- Afb.1 Instrumentenpaneel: Kilometerteller
- Afb.2 Instrumentenpaneel: Resetknop
- Afb.3 Instrumentenpaneel: SET-toets
Het instrument geeft de gereden afstand aan.
De weergave van het afgelegde traject gebeurt in kilometers „km“ resp. in „mijlen“.
De meeteenheden (kilometers/mijlen) kunnen op de radio of in de MMI* met de SETUP-toets worden gewijzigd.
Kilometerteller/dagteller
De kilometerteller geeft de kilometers of de mijlen aan, die de wagen in totaal heeft afgelegd.
De dagteller geeft de afstand aan, die gereden is, nadat de dagteller voor de laatste keer is teruggezet. Hiermee kunnen korte afstanden worden gemeten. Het laatste cijfer geeft een afstand van 100 meter of 1/10 mijl aan.

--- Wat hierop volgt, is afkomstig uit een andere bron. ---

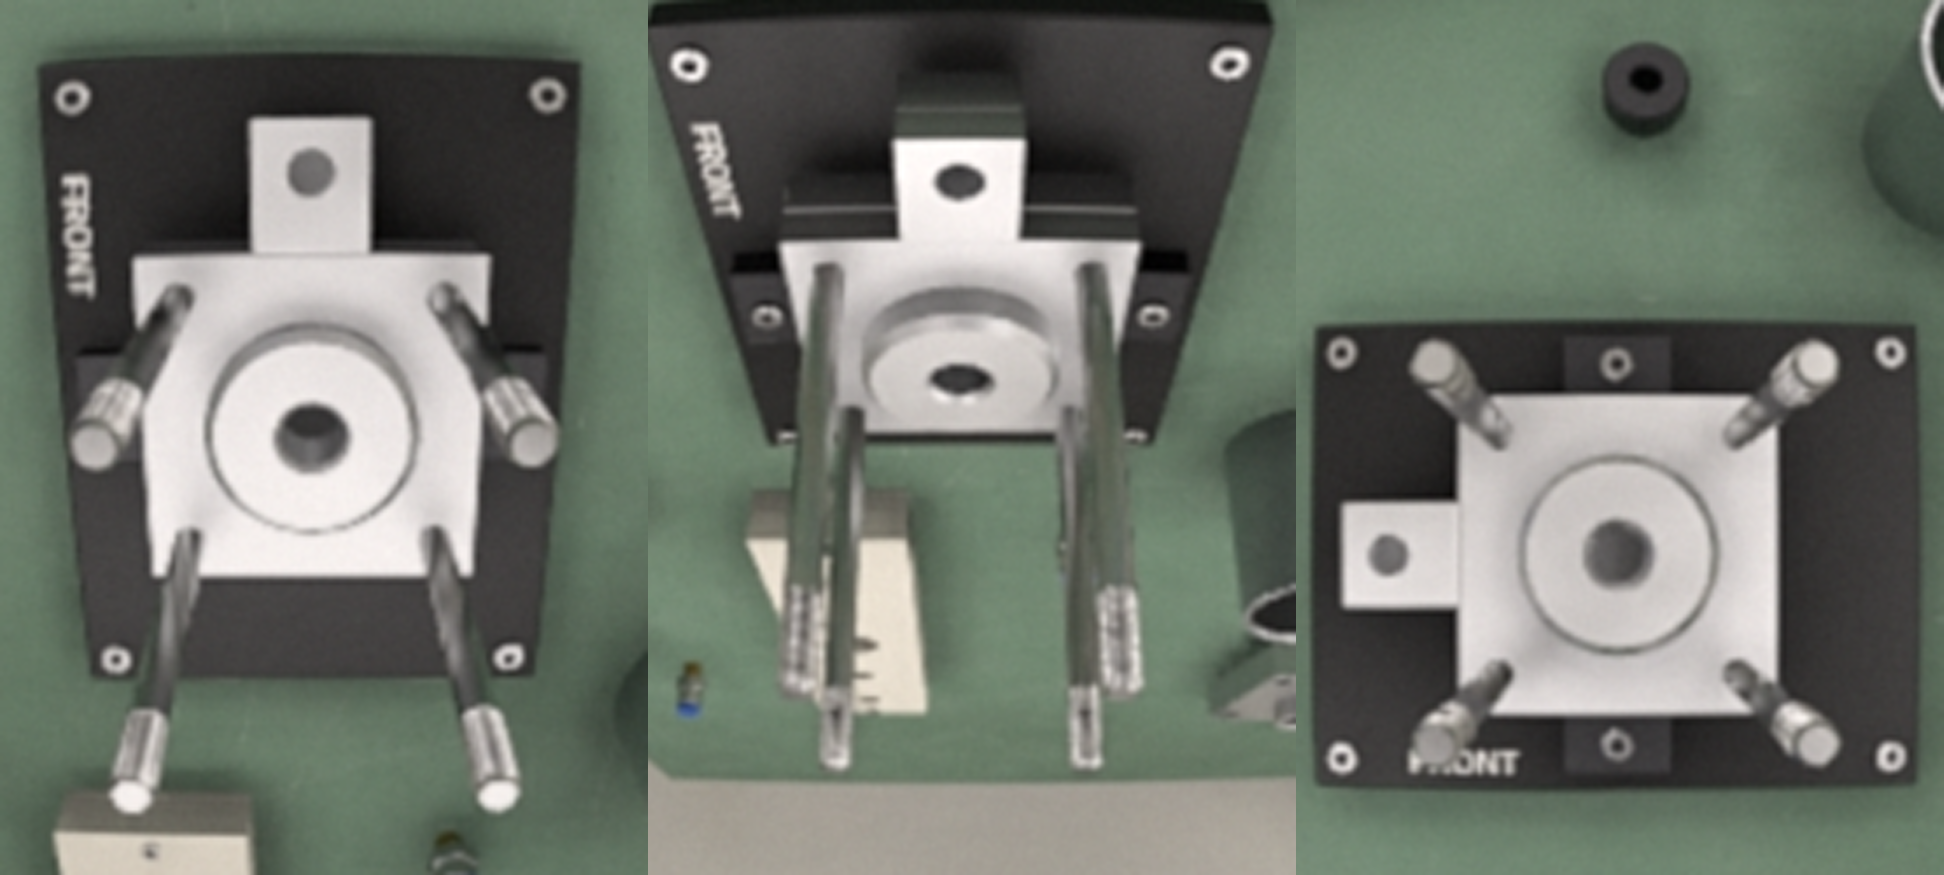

De dagteller kunt u op nul terugzetten door de resetknop 0.0 Afb.2 in te drukken.
Storingsindicatie
Als er een storing in het instrumentenpaneel is, wordt op het displayveld van de dagteller continu dEF weergegeven. Laat de storing zo snel mogelijk verhelpen.
Wegrijblokkering
Als u het contact inschakelt, worden automatisch de data van de wagensleutel afgevraagd.
Indien een niet-geautoriseerde contactsleutel werd gebruikt, wordt in het displayveld van de kilometerteller voortdurend SAFE weergegeven. De wagen kan dan niet in gebruik worden genomen Link.
Aanwijzing
- Nadat het contact is uitgeschakeld, worden de datum, de tijd en de gereden afstand nog gedurende 30 seconden weergegeven.
- De digitale klok en de kilometerteller worden bij het openen van het bestuurdersportier gedurende ca. 30 seconden ingeschakeld.
- Bij uitgeschakeld contact kunt u de kilometerteller ca. 30 seconden inschakelen door de SET-toets in te drukken Afb.3 Link.